SoleTax

Cash basis: the sole trader's standard, explained

Checked against gov.uk on 4 July 2026. When the rules change, this page changes.

Does MTD apply to you yet?

Cash basis is the standard way sole traders record income and expenses: money counts when it moves. Income lands in your books when the customer pays, not when you send the invoice, and an expense counts when you pay it. In HMRC's own words, you'll not need to pay Income Tax on money you have not yet received.

How it works

With cash basis you only record income or expenses when you receive money or pay a bill. No debtors, no accruals, no year-end adjustments: the business's books look like its bank account. For most one-person businesses it's both simpler and truer to life.

The unpaid invoice rule

This is the part that saves real stress. That £3,000 invoice you're still chasing at year end? It isn't taxable income yet. You owe nothing on it until the money arrives, which means a slow-paying customer can't create a tax bill for cash you don't have. When it lands, it counts, in whichever tax year that happens.

Buying equipment

Under cash basis, most equipment is just an expense when you pay for it: tools, machinery, even a van, claimed in the year of purchase rather than trickled through capital allowances. Cars are the exception, they keep their own rules. It's one of cash basis's quiet advantages for tradespeople with real kit costs.

Who it's for

Sole traders and partnerships without corporate partners. Limited companies can't use it. Businesses that hold a lot of stock or run on credit sometimes prefer traditional accounting, which recognises invoices when issued; that's a conversation for an accountant, and a good one to have if your setup is unusual.

Quick answers

I invoiced in March but got paid in May.
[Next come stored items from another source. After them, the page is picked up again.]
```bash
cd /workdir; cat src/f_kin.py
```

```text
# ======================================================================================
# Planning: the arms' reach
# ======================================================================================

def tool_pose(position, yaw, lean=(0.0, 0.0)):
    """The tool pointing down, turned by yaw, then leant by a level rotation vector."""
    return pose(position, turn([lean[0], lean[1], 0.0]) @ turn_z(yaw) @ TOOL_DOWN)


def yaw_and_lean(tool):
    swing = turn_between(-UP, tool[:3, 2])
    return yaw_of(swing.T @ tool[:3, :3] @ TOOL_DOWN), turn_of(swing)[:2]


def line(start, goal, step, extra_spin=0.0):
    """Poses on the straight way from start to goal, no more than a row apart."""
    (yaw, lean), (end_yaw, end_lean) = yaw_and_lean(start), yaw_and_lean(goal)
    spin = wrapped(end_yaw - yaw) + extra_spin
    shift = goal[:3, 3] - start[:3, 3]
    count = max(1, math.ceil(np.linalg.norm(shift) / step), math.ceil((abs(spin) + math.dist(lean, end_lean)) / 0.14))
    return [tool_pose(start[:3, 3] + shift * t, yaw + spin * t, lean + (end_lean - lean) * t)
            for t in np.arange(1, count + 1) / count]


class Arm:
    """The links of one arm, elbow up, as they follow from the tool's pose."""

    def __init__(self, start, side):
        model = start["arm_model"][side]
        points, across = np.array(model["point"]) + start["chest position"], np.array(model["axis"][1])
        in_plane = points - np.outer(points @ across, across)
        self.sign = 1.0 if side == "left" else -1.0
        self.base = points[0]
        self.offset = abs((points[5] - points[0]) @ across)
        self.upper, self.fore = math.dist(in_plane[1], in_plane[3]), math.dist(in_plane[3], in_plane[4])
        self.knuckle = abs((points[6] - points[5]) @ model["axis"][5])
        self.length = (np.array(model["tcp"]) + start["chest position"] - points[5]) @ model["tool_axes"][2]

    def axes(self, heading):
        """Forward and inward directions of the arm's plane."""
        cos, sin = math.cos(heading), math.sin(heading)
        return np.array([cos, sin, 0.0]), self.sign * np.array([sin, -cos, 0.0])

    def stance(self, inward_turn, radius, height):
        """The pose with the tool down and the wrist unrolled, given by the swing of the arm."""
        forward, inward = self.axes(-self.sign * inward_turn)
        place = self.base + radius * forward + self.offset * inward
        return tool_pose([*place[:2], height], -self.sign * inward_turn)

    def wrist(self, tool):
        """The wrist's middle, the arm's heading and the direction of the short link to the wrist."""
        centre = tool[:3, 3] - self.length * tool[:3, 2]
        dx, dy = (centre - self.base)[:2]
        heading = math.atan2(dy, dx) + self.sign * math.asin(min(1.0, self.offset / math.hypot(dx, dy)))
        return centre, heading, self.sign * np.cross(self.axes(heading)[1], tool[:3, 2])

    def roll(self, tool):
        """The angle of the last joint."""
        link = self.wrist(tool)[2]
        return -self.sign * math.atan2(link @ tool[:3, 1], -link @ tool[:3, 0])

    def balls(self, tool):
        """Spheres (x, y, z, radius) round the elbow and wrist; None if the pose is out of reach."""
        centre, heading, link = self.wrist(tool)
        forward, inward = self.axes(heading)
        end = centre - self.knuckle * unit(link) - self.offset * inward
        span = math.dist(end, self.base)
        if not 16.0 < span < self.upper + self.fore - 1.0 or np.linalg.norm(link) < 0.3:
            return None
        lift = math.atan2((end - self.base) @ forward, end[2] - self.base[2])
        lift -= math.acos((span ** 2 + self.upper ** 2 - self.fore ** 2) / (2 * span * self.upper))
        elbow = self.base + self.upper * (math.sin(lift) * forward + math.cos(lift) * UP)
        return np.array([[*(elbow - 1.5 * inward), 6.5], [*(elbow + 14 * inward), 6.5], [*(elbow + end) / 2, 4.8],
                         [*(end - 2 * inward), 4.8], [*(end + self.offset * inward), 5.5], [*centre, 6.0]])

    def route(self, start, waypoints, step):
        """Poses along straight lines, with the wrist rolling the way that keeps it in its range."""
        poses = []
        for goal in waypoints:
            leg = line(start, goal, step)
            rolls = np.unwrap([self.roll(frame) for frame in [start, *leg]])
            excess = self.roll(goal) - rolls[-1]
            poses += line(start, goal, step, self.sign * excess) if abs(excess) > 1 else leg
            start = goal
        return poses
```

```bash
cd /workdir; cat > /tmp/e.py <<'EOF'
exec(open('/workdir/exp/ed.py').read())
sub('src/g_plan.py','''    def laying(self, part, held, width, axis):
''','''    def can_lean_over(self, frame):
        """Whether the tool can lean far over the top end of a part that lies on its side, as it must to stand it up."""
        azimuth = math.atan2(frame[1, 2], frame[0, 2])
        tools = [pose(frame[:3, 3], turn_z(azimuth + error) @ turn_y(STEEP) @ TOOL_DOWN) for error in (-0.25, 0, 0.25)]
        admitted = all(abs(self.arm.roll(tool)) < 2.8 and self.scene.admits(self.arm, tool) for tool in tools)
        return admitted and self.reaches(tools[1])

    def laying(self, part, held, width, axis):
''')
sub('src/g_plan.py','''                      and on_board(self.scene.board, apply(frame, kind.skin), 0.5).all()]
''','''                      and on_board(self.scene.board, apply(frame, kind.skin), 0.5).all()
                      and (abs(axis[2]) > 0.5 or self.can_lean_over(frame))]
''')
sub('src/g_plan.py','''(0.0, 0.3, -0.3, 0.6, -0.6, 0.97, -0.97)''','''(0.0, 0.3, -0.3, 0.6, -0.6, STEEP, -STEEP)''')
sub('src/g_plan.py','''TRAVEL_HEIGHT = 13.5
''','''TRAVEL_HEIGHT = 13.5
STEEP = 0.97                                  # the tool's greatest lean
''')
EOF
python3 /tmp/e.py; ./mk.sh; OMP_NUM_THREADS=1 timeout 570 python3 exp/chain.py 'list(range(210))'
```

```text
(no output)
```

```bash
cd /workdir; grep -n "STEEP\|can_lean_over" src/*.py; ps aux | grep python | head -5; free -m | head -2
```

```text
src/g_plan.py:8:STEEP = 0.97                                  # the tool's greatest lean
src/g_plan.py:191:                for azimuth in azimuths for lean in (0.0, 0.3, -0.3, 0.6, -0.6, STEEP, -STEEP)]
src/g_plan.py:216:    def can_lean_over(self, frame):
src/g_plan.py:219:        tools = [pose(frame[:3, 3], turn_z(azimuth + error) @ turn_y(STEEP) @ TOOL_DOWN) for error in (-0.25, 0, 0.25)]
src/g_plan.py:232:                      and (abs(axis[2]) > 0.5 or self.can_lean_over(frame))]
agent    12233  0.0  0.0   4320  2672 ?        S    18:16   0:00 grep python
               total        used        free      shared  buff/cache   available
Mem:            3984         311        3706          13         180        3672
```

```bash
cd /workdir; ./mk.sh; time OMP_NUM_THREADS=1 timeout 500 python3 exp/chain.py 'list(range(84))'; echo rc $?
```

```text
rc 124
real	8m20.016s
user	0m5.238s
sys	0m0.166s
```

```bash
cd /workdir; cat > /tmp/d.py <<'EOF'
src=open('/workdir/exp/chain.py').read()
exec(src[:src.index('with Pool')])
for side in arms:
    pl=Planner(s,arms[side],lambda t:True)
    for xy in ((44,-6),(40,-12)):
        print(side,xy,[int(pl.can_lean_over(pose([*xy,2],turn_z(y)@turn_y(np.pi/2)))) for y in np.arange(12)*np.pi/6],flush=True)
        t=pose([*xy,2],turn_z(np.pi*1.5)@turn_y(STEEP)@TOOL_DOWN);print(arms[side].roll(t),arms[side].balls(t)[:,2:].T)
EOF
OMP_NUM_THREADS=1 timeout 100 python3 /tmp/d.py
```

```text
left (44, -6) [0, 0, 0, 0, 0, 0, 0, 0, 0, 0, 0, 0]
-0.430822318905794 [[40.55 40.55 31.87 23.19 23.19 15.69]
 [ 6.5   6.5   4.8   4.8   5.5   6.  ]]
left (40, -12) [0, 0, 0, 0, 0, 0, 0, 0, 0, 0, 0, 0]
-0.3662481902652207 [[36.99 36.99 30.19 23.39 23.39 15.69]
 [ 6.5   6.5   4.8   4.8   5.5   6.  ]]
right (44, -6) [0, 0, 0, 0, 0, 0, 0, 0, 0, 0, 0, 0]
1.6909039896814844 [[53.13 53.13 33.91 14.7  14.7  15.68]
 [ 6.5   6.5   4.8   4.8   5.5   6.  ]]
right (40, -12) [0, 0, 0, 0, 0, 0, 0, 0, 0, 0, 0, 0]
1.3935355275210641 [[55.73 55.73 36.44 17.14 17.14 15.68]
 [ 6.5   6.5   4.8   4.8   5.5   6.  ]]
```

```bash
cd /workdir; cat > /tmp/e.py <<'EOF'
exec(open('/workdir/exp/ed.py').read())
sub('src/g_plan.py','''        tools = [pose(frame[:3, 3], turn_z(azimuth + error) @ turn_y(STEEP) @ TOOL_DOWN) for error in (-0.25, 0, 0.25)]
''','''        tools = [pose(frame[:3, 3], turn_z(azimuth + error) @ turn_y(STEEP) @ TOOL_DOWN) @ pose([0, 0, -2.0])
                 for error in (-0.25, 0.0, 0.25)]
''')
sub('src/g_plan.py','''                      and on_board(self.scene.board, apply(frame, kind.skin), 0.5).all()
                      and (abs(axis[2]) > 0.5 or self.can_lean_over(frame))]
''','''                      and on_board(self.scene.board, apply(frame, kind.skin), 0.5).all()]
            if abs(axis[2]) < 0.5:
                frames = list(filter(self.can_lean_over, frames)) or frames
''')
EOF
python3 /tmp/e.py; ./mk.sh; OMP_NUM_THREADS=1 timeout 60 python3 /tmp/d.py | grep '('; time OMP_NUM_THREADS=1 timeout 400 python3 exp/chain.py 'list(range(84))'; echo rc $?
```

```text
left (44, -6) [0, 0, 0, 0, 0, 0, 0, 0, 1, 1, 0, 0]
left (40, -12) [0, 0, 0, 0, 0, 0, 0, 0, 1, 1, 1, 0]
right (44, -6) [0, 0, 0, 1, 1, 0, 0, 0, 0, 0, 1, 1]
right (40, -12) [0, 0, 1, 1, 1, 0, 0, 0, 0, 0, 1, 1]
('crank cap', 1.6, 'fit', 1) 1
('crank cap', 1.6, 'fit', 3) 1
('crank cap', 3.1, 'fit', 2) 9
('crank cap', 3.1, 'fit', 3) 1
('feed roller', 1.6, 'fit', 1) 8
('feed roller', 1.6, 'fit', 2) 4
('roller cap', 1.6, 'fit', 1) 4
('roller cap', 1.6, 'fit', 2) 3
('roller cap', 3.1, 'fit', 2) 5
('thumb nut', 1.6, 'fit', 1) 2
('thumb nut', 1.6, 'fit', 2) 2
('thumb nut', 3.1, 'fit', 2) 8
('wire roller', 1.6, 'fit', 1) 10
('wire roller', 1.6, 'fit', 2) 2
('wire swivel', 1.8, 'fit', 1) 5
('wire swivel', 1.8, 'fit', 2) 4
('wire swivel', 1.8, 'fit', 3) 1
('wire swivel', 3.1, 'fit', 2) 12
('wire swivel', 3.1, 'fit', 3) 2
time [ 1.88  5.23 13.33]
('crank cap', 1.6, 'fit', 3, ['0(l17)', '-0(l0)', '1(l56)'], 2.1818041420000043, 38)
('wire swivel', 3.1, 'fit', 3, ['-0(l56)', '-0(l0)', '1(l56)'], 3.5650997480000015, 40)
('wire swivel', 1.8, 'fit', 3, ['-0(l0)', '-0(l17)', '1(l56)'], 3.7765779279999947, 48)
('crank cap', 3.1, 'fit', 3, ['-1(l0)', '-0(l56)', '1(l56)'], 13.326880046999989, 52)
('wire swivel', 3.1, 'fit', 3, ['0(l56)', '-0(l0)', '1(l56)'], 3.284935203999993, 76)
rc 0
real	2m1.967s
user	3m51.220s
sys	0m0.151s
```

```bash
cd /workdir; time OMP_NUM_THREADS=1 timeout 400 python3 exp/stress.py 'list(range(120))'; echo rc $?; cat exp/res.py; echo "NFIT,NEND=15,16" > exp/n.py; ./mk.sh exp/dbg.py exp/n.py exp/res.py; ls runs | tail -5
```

Which year is it taxed in?
The year you were paid. Under cash basis income counts when the money arrives, so a March invoice paid in May belongs to the new tax year.

Is this what SoleTax uses?
Yes. It's why the app splits received from outstanding: received money is income, outstanding invoices aren't taxable yet, and the tax estimate is built on the money that's actually landed.

Do I have to use cash basis?
It's the standard method for sole traders. Traditional accounting still exists, and suits some businesses, for example those carrying a lot of stock.

Can a limited company use it?
No. Cash basis is for sole traders and partnerships without corporate partners.